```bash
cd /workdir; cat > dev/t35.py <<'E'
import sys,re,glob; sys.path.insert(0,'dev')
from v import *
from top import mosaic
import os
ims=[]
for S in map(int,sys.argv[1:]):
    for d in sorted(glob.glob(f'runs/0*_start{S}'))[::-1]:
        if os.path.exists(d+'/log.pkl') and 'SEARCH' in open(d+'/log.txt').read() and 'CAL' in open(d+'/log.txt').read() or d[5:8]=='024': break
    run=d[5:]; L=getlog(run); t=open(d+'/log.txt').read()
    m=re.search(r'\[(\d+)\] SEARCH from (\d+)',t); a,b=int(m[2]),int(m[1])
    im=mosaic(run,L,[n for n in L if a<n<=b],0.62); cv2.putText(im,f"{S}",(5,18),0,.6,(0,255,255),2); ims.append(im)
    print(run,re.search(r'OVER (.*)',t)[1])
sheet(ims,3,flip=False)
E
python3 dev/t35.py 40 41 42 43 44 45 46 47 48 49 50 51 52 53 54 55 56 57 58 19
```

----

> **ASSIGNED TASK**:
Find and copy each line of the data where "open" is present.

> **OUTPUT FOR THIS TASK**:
        if os.path.exists(d+'/log.pkl') and 'SEARCH' in open(d+'/log.txt').read() and 'CAL' in open(d+'/log.txt').read() or d[5:8]=='024': break
    run=d[5:]; L=getlog(run); t=open(d+'/log.txt').read()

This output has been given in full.